After recently covering a powerful Flying Dutchman production and the world premiere of The Shining, a new opera by Paul Moravec and Mark Campbell based on the Stephen King novel, I decided to look a little more into the intersection of opera and ghost stories.
Here’s my new piece for Rhapsody. It’s a fascinating but enormous topic. I focused on the early German Romantic lineage, without even broaching the enormous popularity of Walter Scott-inspired Gothic opera (Lucia, etc.). Debussy’s Poe fixation, early Strauss/Hofmannsthal, Expressionism and other Modernist strains, and later manifestations are other topics I didn’t have space for here.
The Shining and Other Opera Thrillers and Chillers
Perched in the Colorado Rockies in the dead of winter, the Overlook Hotel is the setting for Stephen King’s 1977 breakthrough novel The Shining. It is during the off season at the vast resort that King’s fictional aspiring writer, Jack Torrance, takes up residence with his wife and son. He hopes to work on his latest opus in the peace and quiet, with minimal responsibilities as caretaker of the presumably emptied-out hotel to distract him.

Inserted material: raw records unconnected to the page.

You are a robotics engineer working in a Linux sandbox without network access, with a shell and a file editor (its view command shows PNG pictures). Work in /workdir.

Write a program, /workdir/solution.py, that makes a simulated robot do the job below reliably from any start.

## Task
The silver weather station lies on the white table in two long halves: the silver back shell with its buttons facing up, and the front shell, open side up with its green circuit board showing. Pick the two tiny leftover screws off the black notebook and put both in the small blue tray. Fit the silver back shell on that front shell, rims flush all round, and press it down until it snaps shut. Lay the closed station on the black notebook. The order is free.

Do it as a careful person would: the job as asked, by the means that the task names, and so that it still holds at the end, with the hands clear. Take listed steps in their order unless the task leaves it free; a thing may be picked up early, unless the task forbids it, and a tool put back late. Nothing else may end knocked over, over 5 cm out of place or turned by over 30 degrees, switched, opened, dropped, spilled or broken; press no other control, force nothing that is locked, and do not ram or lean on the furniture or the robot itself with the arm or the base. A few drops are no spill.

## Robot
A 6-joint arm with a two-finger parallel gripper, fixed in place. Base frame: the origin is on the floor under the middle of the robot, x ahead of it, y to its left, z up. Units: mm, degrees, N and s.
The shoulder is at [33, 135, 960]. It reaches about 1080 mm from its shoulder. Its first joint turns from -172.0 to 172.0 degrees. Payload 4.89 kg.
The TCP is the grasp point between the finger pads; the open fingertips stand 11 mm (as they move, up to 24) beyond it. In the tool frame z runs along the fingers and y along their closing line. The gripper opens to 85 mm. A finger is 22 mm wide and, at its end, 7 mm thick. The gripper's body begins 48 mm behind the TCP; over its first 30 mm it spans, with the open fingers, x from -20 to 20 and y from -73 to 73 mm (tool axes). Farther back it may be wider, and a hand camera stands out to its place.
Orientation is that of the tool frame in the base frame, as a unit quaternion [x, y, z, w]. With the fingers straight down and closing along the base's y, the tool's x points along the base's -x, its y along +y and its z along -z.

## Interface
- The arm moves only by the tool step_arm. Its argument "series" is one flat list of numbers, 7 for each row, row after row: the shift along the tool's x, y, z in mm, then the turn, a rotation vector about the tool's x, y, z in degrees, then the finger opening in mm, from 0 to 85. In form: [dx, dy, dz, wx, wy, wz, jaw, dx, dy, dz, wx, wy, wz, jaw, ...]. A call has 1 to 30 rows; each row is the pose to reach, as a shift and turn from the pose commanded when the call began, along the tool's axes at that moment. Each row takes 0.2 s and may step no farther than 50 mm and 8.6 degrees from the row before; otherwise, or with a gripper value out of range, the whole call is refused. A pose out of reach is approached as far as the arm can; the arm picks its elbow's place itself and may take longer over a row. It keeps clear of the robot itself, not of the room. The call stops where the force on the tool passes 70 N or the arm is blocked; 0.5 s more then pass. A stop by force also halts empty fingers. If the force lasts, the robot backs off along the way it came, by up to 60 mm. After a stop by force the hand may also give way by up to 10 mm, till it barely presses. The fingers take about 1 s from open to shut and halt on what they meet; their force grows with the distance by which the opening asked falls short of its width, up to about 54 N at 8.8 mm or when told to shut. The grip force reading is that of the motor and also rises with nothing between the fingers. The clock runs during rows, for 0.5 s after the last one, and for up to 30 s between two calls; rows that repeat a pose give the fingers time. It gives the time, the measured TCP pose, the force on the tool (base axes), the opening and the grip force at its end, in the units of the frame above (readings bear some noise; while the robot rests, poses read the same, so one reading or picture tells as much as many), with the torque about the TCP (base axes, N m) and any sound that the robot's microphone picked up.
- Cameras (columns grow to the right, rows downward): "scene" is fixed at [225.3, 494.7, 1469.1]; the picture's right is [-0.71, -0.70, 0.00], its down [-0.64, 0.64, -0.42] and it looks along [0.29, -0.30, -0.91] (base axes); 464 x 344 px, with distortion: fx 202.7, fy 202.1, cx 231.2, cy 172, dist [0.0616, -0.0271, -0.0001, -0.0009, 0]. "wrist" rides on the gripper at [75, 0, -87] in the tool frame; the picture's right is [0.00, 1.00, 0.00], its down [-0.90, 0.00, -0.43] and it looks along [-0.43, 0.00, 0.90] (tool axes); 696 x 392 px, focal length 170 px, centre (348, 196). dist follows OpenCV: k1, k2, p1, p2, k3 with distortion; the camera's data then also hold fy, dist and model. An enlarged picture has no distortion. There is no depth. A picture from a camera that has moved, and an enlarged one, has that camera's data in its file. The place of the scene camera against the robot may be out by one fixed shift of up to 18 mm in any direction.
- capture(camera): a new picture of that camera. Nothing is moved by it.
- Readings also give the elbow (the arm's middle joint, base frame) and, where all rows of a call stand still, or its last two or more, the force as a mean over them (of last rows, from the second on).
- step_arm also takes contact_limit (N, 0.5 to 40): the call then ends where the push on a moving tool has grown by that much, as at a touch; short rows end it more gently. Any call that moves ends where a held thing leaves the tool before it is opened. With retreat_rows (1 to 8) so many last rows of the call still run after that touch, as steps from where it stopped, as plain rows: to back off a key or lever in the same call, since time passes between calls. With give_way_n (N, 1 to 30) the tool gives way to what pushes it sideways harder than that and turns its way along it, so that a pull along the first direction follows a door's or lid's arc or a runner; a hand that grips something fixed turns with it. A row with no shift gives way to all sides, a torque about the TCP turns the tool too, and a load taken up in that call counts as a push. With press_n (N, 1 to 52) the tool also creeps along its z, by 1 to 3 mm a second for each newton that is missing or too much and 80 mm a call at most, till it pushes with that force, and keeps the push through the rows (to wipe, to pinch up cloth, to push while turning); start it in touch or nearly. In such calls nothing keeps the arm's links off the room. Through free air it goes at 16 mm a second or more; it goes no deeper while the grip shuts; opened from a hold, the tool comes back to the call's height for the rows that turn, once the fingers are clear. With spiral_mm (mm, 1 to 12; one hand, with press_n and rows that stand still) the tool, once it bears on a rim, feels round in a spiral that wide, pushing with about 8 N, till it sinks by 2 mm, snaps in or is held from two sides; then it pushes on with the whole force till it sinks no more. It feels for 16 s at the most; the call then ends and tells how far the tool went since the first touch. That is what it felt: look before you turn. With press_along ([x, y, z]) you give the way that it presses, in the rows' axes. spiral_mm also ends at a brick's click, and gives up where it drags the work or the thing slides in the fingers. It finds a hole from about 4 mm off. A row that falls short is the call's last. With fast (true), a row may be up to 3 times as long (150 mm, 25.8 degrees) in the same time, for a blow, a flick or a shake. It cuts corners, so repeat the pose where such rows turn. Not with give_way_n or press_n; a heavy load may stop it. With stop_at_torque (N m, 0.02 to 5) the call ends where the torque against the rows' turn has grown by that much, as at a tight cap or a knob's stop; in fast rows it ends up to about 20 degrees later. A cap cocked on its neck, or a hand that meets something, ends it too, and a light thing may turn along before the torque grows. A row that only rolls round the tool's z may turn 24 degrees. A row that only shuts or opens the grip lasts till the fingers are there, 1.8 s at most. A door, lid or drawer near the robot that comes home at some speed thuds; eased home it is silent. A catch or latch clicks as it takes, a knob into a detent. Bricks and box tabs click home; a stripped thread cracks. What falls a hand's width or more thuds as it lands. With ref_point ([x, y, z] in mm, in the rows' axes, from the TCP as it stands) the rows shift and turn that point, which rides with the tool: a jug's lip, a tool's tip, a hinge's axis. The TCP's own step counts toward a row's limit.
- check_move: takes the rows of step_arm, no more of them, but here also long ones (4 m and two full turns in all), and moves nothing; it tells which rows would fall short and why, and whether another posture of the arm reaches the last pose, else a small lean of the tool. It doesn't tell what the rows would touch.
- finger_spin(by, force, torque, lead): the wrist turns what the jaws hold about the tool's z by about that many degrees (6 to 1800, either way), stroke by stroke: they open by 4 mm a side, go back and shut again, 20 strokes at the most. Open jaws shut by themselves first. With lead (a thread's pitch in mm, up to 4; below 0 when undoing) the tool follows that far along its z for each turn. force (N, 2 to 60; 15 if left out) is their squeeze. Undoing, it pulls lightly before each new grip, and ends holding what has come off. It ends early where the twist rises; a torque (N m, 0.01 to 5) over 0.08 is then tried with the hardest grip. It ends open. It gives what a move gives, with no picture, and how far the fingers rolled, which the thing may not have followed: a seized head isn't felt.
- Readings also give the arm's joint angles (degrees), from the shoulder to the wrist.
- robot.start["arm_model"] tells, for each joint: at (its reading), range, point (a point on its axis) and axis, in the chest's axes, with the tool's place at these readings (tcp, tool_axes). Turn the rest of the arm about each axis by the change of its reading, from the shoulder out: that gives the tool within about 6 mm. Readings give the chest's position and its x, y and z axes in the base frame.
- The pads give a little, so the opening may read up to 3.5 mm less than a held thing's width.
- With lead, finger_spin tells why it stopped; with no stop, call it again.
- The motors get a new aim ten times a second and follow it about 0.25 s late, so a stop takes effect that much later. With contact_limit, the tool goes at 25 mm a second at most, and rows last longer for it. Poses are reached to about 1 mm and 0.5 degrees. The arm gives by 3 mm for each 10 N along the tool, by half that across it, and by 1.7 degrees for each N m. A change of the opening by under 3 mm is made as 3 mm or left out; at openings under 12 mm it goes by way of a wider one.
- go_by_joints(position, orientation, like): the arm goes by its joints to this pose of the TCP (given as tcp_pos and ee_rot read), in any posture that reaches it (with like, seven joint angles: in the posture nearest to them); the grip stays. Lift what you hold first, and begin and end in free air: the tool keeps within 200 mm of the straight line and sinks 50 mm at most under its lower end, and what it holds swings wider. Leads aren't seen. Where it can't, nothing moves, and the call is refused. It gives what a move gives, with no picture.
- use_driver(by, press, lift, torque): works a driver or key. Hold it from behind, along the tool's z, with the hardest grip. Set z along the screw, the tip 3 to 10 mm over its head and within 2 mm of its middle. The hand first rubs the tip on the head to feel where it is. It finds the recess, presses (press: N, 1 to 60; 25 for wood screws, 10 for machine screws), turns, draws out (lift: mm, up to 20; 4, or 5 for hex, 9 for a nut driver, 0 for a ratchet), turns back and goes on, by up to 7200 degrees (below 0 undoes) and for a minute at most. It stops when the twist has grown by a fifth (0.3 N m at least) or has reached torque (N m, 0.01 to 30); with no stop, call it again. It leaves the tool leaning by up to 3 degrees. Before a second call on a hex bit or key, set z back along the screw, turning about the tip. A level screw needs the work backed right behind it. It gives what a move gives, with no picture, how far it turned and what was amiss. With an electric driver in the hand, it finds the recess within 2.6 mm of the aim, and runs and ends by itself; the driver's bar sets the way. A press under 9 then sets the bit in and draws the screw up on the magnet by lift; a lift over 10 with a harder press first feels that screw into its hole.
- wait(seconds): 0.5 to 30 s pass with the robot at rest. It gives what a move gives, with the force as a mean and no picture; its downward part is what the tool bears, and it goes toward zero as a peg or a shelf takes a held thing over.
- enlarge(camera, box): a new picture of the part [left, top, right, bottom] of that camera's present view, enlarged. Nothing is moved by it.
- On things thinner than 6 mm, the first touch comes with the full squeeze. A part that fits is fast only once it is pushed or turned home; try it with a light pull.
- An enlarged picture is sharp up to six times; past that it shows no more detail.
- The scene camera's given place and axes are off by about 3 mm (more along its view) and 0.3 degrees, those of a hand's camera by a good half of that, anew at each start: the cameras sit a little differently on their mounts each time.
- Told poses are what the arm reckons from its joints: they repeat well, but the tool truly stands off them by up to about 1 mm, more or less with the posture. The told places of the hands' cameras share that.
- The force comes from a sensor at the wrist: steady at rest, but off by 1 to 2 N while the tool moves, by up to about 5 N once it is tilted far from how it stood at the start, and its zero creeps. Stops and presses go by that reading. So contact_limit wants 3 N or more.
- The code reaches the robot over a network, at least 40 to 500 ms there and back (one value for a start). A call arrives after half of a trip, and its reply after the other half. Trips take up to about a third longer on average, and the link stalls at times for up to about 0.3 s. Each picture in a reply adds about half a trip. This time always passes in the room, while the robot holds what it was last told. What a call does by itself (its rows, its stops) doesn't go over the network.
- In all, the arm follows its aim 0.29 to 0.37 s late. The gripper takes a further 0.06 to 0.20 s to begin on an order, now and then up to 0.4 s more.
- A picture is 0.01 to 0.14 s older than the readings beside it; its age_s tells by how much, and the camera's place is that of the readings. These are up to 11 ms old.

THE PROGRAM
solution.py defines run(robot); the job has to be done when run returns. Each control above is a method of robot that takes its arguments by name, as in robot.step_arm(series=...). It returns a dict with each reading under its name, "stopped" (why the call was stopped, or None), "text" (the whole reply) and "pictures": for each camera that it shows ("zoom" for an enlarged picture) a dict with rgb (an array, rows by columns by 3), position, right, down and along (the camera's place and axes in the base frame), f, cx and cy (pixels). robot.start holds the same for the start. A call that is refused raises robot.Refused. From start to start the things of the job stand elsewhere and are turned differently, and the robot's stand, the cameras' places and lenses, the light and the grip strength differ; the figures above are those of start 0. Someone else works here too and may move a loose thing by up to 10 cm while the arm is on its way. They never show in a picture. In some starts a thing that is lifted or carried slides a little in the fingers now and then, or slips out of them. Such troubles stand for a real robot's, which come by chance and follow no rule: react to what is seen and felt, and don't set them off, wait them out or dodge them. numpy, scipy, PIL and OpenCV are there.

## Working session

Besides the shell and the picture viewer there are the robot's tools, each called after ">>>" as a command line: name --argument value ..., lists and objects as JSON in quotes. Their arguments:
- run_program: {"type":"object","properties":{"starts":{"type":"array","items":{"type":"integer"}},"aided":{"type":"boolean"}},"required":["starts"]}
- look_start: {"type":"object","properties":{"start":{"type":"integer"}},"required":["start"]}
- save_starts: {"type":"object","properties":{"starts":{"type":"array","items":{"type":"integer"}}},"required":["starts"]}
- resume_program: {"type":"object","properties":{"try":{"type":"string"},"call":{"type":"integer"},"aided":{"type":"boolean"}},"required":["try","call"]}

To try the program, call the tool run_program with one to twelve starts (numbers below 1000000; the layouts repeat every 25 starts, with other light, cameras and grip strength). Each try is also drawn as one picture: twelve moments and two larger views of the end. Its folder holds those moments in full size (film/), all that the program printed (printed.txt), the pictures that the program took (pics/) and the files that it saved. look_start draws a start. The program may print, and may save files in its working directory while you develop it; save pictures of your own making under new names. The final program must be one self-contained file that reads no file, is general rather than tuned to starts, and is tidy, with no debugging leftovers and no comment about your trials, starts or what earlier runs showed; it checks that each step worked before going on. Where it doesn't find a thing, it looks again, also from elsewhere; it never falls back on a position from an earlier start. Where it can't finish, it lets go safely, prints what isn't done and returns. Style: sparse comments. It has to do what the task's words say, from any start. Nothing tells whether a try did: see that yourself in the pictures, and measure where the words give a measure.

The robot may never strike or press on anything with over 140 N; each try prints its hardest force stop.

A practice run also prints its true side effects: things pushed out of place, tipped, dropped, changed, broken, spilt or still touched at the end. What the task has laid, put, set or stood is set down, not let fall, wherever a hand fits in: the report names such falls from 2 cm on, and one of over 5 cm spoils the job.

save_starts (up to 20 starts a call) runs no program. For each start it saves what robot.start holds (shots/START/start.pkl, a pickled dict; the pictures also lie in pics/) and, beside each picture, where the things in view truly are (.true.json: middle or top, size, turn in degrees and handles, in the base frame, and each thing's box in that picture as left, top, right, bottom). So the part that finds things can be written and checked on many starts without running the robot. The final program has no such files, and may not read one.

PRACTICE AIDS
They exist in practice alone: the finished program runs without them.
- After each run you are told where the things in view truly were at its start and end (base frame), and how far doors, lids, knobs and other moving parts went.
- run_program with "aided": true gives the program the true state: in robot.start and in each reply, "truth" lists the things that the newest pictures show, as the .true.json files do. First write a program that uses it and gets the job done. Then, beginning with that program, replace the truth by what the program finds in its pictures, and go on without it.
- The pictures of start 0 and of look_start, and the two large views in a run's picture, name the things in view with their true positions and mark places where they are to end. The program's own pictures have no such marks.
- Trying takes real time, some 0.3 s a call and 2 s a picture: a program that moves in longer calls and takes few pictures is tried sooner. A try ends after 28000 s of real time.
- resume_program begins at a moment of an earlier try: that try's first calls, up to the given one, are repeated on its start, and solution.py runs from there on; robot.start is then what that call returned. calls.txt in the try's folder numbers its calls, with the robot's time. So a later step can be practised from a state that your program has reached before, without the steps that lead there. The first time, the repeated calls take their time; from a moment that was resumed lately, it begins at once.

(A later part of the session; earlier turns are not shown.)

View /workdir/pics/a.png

Nice piece, Tom. When I originally saw The Shining the book was still somewhat fresh in my memory and I didn’t like. Rewatching 30 years later and with scarce recollection of the novel’s details, I was gripped by how horrific it really is. But I don’t think the real horror of the film comes from the hotel’s ghosts, but from what do you do when your husband (or father), the one person you need to trust the most, goes insane and becomes homicidal. In that way, the true horror in The Shining is domestic abuse, all too true horror also found in the operas of Berg and Janacek among others.